Memed Chumaedi: sangat massif melakukan road show. (Foto: Dokumen Tangerangnet.com) |
Oleh Memed Chumaedi
DENGAN segala
dinamikanya Pemilihan Kepala Daerah
(Pilkada) 2018 di Kota
Tangerang perlu dimaklumi, dinamika politik berjalan ketika supporting ada dan
demandnya muncul.
Supporting atau dorongan itu ada ketika publik dan partai
politik sebangun dalam persepsi untuk mendorong kandidat yang dianggap pantas untuk memimpin Kota
Tangerang.
Demand
atau tuntutan itu muncul pada saat kondisi
faktual Kota Tangerang membutuhkan figur yang layak dibanggakan oleh warga masyarakat Kota Tangerang.
Dalam teori sistem politik, supporting dan demand masuk
dalam INPUT yang diperlukan
adalah prosesnya dan mengeluarkan OUTPUT.
Supporting
dan demand membutuhkan proses, dalam politik maka ada proses politik, dengan
pelbagai cara untuk menjalankan proses politik, dimulai dari sosialisasi, lobby
kunjungan plus silaturahmi.
Kondisi “proses” inilah yang dibutuhkan hari ini di Kota Tangerang.

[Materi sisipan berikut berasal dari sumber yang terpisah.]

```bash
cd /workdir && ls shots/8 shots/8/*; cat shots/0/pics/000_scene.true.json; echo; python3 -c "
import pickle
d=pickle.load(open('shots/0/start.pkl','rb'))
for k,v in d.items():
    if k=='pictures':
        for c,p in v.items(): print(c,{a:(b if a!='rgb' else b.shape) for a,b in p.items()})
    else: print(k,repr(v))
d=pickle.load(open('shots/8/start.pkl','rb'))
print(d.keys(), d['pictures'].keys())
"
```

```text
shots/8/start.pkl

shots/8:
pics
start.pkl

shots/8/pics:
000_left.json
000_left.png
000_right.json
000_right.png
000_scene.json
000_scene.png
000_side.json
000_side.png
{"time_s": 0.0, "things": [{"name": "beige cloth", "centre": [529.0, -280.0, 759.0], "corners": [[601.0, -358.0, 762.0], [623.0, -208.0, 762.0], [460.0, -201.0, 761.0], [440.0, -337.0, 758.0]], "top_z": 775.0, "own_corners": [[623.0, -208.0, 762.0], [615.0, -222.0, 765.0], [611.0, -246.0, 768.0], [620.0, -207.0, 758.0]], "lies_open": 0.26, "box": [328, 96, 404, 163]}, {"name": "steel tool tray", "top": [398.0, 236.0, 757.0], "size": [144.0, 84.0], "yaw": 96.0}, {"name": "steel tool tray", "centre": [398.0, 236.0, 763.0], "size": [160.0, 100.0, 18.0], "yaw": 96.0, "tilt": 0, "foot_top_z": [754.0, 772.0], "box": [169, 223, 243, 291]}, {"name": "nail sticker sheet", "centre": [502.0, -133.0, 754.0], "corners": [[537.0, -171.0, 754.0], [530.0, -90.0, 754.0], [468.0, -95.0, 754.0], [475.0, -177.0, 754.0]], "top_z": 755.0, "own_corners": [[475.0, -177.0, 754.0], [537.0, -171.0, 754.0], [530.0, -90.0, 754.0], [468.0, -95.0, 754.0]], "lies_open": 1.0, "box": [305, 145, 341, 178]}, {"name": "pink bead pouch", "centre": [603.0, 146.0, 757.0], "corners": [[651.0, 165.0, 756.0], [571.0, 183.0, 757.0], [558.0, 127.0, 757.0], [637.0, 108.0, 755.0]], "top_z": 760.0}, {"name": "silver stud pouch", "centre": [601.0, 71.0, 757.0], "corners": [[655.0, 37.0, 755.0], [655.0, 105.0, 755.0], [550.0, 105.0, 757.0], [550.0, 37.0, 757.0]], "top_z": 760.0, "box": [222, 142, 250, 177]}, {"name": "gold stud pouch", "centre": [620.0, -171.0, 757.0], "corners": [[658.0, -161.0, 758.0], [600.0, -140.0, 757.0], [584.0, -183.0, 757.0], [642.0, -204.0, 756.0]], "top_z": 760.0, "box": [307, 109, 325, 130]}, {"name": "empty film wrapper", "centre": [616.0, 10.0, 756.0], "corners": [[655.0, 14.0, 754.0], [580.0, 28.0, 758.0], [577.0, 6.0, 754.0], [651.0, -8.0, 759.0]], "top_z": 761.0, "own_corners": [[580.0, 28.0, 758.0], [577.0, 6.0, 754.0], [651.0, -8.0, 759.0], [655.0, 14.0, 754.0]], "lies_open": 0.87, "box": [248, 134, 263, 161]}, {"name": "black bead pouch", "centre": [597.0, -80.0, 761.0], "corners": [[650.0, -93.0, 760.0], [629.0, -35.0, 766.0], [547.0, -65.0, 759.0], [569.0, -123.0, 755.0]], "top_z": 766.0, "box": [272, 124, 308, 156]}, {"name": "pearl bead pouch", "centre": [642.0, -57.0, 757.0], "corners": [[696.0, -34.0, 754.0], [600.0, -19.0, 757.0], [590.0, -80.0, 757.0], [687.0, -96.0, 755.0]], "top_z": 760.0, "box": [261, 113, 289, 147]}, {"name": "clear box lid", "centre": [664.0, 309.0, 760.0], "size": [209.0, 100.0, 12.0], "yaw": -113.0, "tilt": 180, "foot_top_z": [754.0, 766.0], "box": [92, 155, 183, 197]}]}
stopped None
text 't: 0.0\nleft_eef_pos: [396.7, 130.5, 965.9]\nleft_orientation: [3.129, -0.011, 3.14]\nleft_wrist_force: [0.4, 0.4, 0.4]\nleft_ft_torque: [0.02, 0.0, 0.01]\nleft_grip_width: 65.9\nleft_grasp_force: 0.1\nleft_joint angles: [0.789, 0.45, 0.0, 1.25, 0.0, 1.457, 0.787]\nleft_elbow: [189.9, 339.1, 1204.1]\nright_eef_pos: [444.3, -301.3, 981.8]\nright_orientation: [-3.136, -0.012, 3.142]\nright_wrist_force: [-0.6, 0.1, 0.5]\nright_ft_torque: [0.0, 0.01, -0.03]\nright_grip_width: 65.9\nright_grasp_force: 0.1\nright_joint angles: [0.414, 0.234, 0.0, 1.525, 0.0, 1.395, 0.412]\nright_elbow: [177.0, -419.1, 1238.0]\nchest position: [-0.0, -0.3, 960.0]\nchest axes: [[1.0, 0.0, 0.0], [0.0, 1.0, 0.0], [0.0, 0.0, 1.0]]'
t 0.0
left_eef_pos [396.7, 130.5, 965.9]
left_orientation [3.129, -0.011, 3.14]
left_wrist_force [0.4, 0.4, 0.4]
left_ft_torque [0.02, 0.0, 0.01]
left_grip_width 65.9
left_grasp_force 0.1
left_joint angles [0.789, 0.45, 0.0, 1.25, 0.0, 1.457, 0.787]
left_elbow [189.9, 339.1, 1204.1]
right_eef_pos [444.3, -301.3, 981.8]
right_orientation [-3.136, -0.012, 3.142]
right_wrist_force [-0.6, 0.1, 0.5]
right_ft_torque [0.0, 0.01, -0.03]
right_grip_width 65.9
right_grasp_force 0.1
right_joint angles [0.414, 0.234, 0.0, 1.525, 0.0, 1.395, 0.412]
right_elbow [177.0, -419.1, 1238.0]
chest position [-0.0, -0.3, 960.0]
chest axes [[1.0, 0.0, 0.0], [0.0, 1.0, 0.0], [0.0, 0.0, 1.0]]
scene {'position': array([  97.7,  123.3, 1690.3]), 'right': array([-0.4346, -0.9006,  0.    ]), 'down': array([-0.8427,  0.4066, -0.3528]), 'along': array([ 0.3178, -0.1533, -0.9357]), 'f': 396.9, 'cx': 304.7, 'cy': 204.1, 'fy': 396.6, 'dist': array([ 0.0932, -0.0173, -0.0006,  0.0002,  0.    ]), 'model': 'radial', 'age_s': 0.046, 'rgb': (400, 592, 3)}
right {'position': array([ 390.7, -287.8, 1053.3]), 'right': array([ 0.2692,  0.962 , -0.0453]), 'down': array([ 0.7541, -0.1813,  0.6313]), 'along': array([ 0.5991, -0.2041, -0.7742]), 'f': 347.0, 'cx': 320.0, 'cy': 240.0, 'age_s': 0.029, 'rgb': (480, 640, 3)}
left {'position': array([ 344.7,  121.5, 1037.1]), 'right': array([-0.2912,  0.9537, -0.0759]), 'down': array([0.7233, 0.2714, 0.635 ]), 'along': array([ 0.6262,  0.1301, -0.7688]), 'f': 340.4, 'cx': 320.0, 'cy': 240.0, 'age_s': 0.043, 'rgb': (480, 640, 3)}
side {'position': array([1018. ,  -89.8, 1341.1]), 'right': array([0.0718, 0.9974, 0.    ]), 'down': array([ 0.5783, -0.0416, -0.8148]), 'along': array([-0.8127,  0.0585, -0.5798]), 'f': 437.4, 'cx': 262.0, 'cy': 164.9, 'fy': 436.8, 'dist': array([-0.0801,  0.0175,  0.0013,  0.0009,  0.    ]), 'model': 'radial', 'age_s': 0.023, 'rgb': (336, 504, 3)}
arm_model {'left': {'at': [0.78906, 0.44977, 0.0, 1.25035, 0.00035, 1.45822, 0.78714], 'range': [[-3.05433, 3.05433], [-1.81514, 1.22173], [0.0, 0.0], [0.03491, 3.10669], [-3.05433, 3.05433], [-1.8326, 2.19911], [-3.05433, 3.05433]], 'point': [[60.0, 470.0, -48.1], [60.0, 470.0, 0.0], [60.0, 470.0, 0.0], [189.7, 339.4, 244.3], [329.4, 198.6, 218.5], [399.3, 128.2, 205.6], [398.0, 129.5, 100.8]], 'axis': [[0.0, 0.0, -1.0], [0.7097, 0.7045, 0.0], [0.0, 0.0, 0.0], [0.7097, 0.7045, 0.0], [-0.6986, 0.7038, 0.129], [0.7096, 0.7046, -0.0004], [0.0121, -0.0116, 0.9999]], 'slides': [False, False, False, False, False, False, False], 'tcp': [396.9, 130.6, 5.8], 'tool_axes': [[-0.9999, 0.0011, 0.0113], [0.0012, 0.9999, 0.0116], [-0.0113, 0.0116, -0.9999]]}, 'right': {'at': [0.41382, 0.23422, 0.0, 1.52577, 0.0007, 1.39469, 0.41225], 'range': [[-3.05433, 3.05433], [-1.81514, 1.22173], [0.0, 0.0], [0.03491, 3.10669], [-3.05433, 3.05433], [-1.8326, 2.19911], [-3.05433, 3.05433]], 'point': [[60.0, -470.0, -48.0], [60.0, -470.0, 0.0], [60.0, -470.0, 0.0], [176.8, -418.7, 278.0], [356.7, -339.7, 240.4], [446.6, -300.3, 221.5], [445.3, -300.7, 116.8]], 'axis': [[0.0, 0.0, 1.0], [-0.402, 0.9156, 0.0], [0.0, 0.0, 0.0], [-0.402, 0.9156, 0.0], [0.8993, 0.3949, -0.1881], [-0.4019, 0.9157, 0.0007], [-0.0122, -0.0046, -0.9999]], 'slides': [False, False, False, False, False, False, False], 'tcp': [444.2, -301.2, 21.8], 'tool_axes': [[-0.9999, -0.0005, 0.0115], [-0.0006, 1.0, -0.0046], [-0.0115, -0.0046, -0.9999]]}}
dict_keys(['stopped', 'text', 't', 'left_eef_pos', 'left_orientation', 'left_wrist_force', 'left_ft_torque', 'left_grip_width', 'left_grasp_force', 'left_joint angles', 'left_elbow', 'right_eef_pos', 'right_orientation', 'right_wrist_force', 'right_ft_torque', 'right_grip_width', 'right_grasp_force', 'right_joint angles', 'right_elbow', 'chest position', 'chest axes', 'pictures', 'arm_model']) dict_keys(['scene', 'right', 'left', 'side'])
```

Kandidat berjibaku
melakukan komunikasi ke partai politik untuk mencari dukungan partai politik, baik Arief Rachdiono Wismansyah yang kini menjabat
sebagai Walikota Tangerang, maupun Sachrudin yang juga Wakil
Walikota Tangerang hingga hari
ini belum mendapatkan dukungan penuh. Arief merasa
pede dengan hasil survei terkait popularitas dan elektabilitasnya dan Sachrudin
merasa pede juga bahwa dialah yang
sudah mendapatkan dukungan resmi dari Dewan Pimpinan Pusat (DPP) Partai Golkar.
Lawan Tak Sebanding
Landscape Pilkada di Kota Tangerang mudah ditebak, dan tebak-tebakan
sudah pasti benar. Jika dalam survei kita sebar angket 10, dengan pertanyaan
siapakah yg memenangkan kontestasi Pilkada Kota Tangerang? Sangat besar
kemungkinan jawaban dari 10 responden tersebut 8 orang menjawab; Arieflah yang akan memenangkan kontestasi tersebut.
Penulis tidak perlu menyebut detil terkait indikator kemenangan
tersebut, yang pasti bahwa
kekuatan tak sebanding itu sangat kentara betul di lapangan. Arief sangat
massif melakukan road show untuk mengenalkan keberhasilannya memimpin, berbeda
dengan Sachrudin yang cenderung pasif hanya cenderung
menunggu dewi fortuna.
Banyak faktor yang
merundung pasifnya Sachrudin,
syahwat politik tak
menentulah yang menjadi
takdirnya dalam politik. Dan bisa terjadi pada kondisi riil Sachrudin yang juga sebagai Ketua Dewan
Pimpinan Daerah (DPD) Golkar Kota Tangerang tergerus oleh arus ketidakpercayaan partai
terhadapnya yang akhirnya
tersalip oleh kader Golkar lainnya untuk menggantikan posisinya sebagai kandidat. Dan Sachrudin harus belajar banyak terkait
fenomena politik Golkar di Jawa Barat.
Lawan tak
sebandinglah yang
menyimpulkan tulisan ringan ini untuk memantik syahwat politik Golkar dengan guyonan “nafsu
besar, tindakan kurang” dan Sachrudin
harus belajar menjadi muda dengan keajegan meraih mimpi kekuasaan dengan cara yang apik. ***
Penulis adalah:
Dosen pada Fakultas Ilmu Sosial dan Politik (FISIP),
Universitas Muhammadiyah Tangerang (UMT).